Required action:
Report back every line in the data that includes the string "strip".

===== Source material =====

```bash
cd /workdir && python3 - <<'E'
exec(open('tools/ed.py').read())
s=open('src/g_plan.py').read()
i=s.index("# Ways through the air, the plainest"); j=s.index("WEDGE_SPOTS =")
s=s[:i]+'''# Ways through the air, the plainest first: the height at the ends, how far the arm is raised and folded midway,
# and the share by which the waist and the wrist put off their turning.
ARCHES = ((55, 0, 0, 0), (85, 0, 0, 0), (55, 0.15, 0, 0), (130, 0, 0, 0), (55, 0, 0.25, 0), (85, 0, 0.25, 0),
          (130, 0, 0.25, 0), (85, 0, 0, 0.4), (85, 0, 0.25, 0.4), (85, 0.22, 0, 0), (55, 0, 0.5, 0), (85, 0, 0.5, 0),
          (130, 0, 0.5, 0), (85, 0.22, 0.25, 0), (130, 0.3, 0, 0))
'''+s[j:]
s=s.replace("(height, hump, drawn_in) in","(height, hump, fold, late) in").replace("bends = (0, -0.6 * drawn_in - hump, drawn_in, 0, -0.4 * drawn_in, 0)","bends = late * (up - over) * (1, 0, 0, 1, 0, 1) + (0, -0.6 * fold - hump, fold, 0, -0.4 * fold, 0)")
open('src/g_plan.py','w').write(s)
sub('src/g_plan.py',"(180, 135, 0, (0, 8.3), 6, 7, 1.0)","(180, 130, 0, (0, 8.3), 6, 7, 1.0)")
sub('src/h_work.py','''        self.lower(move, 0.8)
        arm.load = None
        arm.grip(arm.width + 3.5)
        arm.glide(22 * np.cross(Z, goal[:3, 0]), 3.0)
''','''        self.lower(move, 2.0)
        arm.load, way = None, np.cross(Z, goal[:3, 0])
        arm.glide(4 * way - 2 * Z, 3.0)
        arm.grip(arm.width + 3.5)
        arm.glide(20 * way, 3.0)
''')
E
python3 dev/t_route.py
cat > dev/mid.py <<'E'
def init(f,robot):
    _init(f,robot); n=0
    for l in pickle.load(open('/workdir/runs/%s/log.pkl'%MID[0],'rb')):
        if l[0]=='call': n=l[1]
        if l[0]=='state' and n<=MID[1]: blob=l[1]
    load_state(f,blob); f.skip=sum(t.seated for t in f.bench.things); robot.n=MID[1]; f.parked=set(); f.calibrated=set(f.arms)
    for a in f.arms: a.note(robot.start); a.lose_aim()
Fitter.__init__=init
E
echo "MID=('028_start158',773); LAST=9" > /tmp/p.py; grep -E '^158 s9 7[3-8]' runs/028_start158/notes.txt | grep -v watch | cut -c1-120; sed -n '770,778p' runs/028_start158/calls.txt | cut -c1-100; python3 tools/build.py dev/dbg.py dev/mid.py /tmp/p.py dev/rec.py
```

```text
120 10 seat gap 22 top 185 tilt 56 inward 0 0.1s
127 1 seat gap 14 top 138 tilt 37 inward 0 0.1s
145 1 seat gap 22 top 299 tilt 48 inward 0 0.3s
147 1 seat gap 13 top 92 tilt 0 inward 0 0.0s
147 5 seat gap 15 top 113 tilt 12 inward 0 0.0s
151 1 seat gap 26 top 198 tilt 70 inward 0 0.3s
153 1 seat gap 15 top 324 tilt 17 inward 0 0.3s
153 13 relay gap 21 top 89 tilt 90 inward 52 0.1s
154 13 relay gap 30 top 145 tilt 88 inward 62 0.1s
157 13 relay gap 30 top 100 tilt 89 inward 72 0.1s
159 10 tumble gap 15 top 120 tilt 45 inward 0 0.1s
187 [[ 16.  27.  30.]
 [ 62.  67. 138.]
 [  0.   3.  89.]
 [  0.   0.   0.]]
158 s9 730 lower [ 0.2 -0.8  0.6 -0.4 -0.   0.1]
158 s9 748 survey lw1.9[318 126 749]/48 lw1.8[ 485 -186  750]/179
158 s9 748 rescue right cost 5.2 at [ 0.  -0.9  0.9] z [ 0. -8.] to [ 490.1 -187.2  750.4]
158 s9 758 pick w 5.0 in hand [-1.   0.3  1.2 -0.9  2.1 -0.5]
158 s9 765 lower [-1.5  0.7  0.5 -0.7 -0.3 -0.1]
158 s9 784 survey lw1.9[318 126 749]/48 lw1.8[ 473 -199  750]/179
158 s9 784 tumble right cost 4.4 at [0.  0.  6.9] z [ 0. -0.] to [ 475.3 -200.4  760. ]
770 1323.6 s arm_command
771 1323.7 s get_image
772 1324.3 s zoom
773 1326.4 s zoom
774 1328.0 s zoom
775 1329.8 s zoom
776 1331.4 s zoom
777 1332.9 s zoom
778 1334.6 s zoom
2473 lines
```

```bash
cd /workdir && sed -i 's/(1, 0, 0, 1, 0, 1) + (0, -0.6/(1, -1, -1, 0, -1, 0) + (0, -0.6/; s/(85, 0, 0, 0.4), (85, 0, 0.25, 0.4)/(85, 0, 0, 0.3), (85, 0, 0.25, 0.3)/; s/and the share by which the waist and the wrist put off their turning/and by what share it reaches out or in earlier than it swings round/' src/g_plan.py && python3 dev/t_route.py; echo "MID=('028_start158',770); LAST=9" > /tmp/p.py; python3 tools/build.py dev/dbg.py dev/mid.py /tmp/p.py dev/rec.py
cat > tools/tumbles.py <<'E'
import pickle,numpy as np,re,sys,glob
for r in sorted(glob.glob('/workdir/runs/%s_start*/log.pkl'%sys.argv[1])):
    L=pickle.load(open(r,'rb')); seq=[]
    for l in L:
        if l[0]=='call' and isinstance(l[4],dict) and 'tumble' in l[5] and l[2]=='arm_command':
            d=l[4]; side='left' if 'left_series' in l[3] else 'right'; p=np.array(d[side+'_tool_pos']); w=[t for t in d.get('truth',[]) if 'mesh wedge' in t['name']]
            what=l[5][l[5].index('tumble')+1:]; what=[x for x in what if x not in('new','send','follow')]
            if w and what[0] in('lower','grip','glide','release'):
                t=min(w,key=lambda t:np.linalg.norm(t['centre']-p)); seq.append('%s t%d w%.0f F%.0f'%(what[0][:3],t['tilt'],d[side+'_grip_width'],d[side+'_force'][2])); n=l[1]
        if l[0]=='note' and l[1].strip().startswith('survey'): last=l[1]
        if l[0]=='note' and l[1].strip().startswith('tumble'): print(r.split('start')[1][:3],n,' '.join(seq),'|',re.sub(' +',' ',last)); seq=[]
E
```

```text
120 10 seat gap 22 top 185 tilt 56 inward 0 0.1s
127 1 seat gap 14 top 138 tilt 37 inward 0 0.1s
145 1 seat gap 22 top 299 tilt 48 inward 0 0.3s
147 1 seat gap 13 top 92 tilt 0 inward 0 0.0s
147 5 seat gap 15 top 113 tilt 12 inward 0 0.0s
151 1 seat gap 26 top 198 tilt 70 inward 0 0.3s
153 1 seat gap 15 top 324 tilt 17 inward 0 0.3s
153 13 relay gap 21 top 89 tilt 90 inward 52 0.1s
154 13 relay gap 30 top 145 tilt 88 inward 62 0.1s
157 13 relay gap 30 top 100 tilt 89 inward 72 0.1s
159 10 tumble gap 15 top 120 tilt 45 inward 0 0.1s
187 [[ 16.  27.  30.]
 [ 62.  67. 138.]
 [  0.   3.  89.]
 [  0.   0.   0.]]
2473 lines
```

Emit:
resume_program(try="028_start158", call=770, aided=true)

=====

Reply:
        if l[0]=='note' and l[1].strip().startswith('survey'): last=l[1]
        if l[0]=='note' and l[1].strip().startswith('tumble'): print(r.split('start')[1][:3],n,' '.join(seq),'|',re.sub(' +',' ',last)); seq=[]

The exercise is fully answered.